For officially one month Dale and I have been calling each other “husband” and “wife”. It feels so Wright (pun intended) to call him my husband and it’s silly how excited it makes me. Titles mean a lot in relationships because it defines where you are at. People always ask me, “when did you know you wanted to marry him?”. From the beginning, in my gut, I knew Dale was the one and it scared the @#$%^ out of me only being 19. When I knew I was ready to marry him though was when the title of boyfriend seemed like it wasn’t magnificent enough to describe what he was to me.
From the very beginning of our friendship there was a natural progression in our relationship. I knew I was going to date Dale when introducing him as “my friend” felt like a lie. Then from there he became my boyfriend and that title stuck and felt right for a few years. I remember so well when ‘boyfriend’ felt wrong. I was talking to my friend Holly and told her, “today I introduced Dale as my boyfriend and it just felt so insignificant because we are way too close for him to be defined by that title”. Then I looked at her almost laughing because I had an ‘ah ha’ moment and said, “wow I really think I need to be his fiance now”.
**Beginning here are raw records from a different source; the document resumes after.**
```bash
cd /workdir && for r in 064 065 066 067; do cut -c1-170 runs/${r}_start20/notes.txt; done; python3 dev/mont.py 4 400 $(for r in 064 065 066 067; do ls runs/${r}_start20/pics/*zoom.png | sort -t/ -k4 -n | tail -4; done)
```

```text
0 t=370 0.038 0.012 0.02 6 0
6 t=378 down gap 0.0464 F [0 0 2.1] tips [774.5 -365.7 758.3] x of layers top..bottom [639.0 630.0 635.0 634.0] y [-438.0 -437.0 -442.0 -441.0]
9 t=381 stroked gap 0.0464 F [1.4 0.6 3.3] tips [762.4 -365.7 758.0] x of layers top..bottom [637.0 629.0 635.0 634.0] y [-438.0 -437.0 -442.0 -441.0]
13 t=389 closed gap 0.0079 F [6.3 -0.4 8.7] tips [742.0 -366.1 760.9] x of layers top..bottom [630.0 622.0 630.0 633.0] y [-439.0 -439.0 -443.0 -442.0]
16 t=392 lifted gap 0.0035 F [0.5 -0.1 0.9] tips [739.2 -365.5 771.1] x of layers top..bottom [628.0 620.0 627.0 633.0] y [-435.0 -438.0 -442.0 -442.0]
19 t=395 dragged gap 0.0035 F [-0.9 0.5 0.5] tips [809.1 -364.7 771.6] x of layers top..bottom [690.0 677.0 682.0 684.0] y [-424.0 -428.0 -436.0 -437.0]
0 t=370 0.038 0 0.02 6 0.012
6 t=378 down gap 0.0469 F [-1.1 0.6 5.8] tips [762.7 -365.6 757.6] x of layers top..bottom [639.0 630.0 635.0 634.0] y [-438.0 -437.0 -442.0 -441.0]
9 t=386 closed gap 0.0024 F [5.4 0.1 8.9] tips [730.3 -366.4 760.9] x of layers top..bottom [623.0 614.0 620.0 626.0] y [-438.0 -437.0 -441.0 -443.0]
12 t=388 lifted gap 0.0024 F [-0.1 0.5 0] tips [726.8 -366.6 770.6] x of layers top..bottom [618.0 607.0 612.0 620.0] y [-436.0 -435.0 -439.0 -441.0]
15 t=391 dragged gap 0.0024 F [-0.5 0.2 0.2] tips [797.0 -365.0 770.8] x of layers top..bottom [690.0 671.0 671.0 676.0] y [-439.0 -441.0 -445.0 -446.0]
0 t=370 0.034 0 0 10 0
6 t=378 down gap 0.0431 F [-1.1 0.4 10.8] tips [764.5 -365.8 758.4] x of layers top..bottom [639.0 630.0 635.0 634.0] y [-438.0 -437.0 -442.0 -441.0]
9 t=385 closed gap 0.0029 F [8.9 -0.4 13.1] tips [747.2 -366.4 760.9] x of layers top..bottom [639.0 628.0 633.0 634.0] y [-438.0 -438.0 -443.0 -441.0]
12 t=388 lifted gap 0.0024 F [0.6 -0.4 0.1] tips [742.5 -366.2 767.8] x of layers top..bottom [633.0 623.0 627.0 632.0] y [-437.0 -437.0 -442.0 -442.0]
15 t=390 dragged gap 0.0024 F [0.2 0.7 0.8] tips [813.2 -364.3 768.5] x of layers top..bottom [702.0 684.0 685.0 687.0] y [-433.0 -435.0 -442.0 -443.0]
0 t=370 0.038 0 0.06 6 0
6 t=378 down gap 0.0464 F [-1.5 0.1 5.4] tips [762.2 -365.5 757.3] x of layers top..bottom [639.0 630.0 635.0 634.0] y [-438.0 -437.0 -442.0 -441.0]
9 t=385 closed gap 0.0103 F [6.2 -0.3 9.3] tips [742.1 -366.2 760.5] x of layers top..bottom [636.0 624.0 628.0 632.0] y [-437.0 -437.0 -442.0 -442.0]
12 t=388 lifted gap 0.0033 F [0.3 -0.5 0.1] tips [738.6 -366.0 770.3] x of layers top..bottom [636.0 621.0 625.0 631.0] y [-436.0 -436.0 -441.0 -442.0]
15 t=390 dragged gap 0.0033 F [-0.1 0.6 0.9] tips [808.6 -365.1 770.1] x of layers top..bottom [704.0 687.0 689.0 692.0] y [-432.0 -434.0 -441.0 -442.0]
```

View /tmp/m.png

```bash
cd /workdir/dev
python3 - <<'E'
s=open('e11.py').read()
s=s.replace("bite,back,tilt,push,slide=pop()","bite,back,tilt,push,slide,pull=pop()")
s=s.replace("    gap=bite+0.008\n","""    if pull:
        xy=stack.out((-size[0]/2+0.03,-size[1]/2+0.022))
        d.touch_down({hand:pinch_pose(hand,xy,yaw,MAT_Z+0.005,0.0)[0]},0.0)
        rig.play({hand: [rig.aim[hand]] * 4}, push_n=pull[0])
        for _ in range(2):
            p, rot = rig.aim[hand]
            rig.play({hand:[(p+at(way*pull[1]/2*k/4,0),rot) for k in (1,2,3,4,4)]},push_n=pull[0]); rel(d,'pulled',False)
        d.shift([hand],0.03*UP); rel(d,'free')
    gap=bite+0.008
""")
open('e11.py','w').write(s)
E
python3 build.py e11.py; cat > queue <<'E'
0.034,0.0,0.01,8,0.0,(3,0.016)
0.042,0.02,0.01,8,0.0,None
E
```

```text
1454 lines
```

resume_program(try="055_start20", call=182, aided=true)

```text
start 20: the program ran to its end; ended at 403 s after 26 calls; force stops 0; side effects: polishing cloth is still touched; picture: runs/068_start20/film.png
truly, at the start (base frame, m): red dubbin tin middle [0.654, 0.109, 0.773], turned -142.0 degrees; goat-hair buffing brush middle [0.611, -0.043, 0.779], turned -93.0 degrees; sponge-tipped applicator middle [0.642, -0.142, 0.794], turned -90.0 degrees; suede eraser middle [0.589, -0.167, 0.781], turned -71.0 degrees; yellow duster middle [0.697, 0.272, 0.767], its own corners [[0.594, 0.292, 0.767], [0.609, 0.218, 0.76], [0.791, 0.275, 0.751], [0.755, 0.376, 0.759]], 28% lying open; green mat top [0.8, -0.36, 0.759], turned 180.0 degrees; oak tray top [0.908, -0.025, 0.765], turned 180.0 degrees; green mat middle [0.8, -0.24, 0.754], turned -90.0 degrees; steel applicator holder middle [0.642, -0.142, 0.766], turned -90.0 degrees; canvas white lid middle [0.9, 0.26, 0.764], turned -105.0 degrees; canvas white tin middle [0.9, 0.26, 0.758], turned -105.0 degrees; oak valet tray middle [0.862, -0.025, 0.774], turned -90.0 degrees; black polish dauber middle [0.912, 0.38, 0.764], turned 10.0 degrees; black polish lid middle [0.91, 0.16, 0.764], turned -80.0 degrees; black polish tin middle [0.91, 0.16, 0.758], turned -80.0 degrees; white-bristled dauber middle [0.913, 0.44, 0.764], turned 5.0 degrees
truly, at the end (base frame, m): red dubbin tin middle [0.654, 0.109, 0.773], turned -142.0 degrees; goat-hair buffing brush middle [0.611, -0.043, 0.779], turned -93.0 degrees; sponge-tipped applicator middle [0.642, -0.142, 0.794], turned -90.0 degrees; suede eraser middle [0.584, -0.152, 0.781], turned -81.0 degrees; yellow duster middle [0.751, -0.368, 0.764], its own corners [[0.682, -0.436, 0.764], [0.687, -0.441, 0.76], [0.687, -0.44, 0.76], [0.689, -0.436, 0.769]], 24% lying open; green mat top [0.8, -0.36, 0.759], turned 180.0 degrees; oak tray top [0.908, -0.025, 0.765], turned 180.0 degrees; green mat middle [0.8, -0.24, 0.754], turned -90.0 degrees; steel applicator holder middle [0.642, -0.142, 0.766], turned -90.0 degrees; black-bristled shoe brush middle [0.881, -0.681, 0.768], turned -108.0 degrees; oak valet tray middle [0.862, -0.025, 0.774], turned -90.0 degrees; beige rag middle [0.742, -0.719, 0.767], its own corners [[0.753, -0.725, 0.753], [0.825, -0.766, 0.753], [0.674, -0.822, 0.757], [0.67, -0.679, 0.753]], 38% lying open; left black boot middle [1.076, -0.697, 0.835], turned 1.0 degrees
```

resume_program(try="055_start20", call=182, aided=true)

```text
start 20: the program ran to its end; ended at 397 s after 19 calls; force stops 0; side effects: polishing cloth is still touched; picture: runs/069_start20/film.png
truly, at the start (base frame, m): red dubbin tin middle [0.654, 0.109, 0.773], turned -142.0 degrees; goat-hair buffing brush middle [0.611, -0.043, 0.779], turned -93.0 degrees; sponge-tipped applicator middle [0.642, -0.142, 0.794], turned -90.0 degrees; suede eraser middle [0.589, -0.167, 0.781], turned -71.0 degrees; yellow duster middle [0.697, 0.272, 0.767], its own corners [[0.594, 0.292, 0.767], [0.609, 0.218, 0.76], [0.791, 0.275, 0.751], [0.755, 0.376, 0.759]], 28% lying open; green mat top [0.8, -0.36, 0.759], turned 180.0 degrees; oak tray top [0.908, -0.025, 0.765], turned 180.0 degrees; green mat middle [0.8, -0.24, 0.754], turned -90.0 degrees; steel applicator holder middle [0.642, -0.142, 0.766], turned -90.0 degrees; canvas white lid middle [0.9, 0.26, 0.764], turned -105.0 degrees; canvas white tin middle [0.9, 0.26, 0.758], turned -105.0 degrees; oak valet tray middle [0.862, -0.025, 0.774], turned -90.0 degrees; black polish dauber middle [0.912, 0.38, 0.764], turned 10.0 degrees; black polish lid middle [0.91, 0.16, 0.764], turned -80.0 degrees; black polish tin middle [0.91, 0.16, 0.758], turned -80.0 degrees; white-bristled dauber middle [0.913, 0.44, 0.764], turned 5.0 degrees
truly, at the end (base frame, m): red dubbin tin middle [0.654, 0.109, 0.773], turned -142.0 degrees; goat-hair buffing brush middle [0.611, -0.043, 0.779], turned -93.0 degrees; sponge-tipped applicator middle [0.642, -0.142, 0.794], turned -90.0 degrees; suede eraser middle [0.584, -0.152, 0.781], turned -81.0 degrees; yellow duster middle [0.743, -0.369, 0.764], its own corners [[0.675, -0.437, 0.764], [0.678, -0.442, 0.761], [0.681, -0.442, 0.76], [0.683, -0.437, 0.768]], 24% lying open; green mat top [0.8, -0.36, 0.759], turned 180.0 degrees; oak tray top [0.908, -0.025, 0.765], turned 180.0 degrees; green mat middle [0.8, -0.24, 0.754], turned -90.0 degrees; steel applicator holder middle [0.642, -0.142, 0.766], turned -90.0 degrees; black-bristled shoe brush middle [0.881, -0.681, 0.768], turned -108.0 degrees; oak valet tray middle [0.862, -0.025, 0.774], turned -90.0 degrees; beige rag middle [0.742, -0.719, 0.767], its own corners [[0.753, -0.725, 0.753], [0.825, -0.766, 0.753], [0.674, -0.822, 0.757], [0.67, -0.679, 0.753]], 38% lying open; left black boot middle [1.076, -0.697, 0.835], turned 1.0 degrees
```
I enjoyed having a long engagement because I felt like we really got to enjoy that season of our life. I loved telling everyone how he popped the question and talking about wedding decor with friends. However, as the wedding day approached I felt the same feeling with all the other milestones; I needed Dale to be my husband. I would lay in bed at night and think how I didn’t want to go another day without him being my husband.
Looking at the Bible it always made sense to me why husband and wife is such a powerful term. However, I understand it more now in a way that I can’t describe. I felt this sensation all week long on our honeymoon when saying, “It will be my husband and I”, “Oh, my husband”, “Dale and Nicole Wright”, “Wright for two”. It just reminded me that we are really a family now. After the ‘when the heck did I become an adult?’ shock wore off, it was just so exciting to tell the world this was my person. It was like I was declaring to everyone that we picked each other out of all the other people to hang out for life. You know the part in the movie Bridesmaids when Annie is talking to the newlyweds and they are all obnoxious and giddy:
“Becca: This is my husband, Kevin.
Becca: Husband. I like to say it. We’re newlyweds.
Annie: Oh, wow! Congratulations.
Becca: Thank you so much. We went on a sweetheart honeymoon.
Annie: Where did you guys go?
Becca and Kevin: Disney World.
Becca: We finish each other’s sentences. Sorry!”
Basically, that is us. We LOVE love and we are not afraid to tell everyone. Hints “Wifey” written across my shirt. Happy one month of marriage to us!